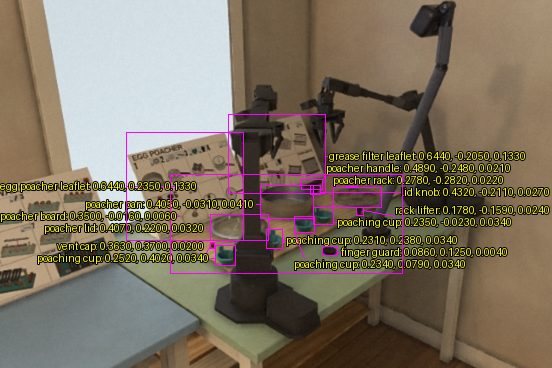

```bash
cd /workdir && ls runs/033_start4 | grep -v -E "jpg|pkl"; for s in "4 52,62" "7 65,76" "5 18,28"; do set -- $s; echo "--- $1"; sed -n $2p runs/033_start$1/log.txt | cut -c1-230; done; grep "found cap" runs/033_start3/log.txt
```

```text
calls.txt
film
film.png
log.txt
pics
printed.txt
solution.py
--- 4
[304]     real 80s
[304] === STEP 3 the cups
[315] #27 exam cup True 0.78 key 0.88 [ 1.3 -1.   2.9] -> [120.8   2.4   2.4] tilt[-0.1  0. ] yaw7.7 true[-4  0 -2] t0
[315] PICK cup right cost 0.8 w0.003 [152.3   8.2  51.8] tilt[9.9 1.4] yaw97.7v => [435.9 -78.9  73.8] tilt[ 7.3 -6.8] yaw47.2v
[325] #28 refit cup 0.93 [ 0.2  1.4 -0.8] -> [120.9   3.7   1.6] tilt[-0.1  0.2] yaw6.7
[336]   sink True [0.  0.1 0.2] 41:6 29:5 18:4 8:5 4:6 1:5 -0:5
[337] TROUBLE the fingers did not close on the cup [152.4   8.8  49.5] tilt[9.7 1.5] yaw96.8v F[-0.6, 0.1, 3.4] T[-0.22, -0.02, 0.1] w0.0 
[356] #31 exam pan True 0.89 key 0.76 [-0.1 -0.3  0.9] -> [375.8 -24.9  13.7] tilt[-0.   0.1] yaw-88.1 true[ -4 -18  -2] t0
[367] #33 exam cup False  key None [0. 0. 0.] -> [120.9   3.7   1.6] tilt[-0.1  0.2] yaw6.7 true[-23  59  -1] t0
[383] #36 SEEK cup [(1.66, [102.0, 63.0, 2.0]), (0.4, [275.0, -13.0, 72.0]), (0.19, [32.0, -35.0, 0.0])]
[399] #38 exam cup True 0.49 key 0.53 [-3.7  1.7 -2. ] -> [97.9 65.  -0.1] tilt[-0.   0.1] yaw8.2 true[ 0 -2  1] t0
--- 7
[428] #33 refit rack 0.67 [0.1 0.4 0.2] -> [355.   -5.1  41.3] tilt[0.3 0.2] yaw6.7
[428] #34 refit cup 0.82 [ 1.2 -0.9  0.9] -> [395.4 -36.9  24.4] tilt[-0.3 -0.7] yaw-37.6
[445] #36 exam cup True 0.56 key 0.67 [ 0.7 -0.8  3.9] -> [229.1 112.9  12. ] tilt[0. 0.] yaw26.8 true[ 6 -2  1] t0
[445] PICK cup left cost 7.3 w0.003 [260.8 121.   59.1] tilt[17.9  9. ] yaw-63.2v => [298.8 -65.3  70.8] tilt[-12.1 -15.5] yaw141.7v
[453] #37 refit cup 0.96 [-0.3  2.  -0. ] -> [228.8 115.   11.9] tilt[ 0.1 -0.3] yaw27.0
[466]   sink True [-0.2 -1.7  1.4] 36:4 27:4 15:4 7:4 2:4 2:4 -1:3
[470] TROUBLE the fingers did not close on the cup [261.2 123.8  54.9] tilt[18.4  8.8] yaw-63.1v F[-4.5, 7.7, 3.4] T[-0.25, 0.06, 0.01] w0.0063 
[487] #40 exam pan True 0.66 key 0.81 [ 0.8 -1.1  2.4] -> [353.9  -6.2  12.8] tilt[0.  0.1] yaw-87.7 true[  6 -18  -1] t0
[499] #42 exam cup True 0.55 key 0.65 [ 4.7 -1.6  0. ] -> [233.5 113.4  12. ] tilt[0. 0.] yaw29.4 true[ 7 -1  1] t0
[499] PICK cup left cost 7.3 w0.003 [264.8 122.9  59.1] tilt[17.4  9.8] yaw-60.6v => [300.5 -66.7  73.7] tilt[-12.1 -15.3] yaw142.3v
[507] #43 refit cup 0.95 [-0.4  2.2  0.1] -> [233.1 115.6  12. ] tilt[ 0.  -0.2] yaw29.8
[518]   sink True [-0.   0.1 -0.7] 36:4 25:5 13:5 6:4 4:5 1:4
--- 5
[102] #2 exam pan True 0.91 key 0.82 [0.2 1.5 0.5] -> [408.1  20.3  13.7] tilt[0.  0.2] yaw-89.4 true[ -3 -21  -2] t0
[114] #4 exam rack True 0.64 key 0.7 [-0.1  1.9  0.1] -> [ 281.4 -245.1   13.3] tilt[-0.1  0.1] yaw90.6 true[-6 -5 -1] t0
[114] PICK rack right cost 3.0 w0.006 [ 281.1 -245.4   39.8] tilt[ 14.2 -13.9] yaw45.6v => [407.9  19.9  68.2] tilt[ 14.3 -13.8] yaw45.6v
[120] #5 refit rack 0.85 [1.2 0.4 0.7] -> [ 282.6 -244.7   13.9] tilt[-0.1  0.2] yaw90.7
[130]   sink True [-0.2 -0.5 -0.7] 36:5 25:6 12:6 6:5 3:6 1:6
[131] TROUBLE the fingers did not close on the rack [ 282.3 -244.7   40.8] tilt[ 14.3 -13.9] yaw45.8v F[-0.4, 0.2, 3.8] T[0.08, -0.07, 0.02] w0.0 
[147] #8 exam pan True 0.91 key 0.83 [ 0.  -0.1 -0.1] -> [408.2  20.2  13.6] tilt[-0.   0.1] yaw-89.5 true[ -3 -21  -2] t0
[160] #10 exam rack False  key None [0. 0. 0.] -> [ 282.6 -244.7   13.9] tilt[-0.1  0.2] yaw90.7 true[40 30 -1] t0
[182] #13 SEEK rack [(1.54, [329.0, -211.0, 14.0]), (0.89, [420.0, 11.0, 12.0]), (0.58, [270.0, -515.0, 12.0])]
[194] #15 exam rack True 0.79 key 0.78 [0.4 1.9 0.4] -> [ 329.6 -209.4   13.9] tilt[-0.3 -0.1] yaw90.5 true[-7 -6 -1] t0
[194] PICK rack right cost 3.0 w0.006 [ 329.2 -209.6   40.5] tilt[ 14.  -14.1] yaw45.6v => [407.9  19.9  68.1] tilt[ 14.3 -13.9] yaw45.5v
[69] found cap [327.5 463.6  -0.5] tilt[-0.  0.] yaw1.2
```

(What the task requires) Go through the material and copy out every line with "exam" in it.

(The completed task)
[315] #27 exam cup True 0.78 key 0.88 [ 1.3 -1.   2.9] -> [120.8   2.4   2.4] tilt[-0.1  0. ] yaw7.7 true[-4  0 -2] t0
[356] #31 exam pan True 0.89 key 0.76 [-0.1 -0.3  0.9] -> [375.8 -24.9  13.7] tilt[-0.   0.1] yaw-88.1 true[ -4 -18  -2] t0
[367] #33 exam cup False  key None [0. 0. 0.] -> [120.9   3.7   1.6] tilt[-0.1  0.2] yaw6.7 true[-23  59  -1] t0
[399] #38 exam cup True 0.49 key 0.53 [-3.7  1.7 -2. ] -> [97.9 65.  -0.1] tilt[-0.   0.1] yaw8.2 true[ 0 -2  1] t0
[445] #36 exam cup True 0.56 key 0.67 [ 0.7 -0.8  3.9] -> [229.1 112.9  12. ] tilt[0. 0.] yaw26.8 true[ 6 -2  1] t0
[487] #40 exam pan True 0.66 key 0.81 [ 0.8 -1.1  2.4] -> [353.9  -6.2  12.8] tilt[0.  0.1] yaw-87.7 true[  6 -18  -1] t0
[499] #42 exam cup True 0.55 key 0.65 [ 4.7 -1.6  0. ] -> [233.5 113.4  12. ] tilt[0. 0.] yaw29.4 true[ 7 -1  1] t0
[102] #2 exam pan True 0.91 key 0.82 [0.2 1.5 0.5] -> [408.1  20.3  13.7] tilt[0.  0.2] yaw-89.4 true[ -3 -21  -2] t0
[114] #4 exam rack True 0.64 key 0.7 [-0.1  1.9  0.1] -> [ 281.4 -245.1   13.3] tilt[-0.1  0.1] yaw90.6 true[-6 -5 -1] t0
[147] #8 exam pan True 0.91 key 0.83 [ 0.  -0.1 -0.1] -> [408.2  20.2  13.6] tilt[-0.   0.1] yaw-89.5 true[ -3 -21  -2] t0
[160] #10 exam rack False  key None [0. 0. 0.] -> [ 282.6 -244.7   13.9] tilt[-0.1  0.2] yaw90.7 true[40 30 -1] t0
[194] #15 exam rack True 0.79 key 0.78 [0.4 1.9 0.4] -> [ 329.6 -209.4   13.9] tilt[-0.3 -0.1] yaw90.5 true[-7 -6 -1] t0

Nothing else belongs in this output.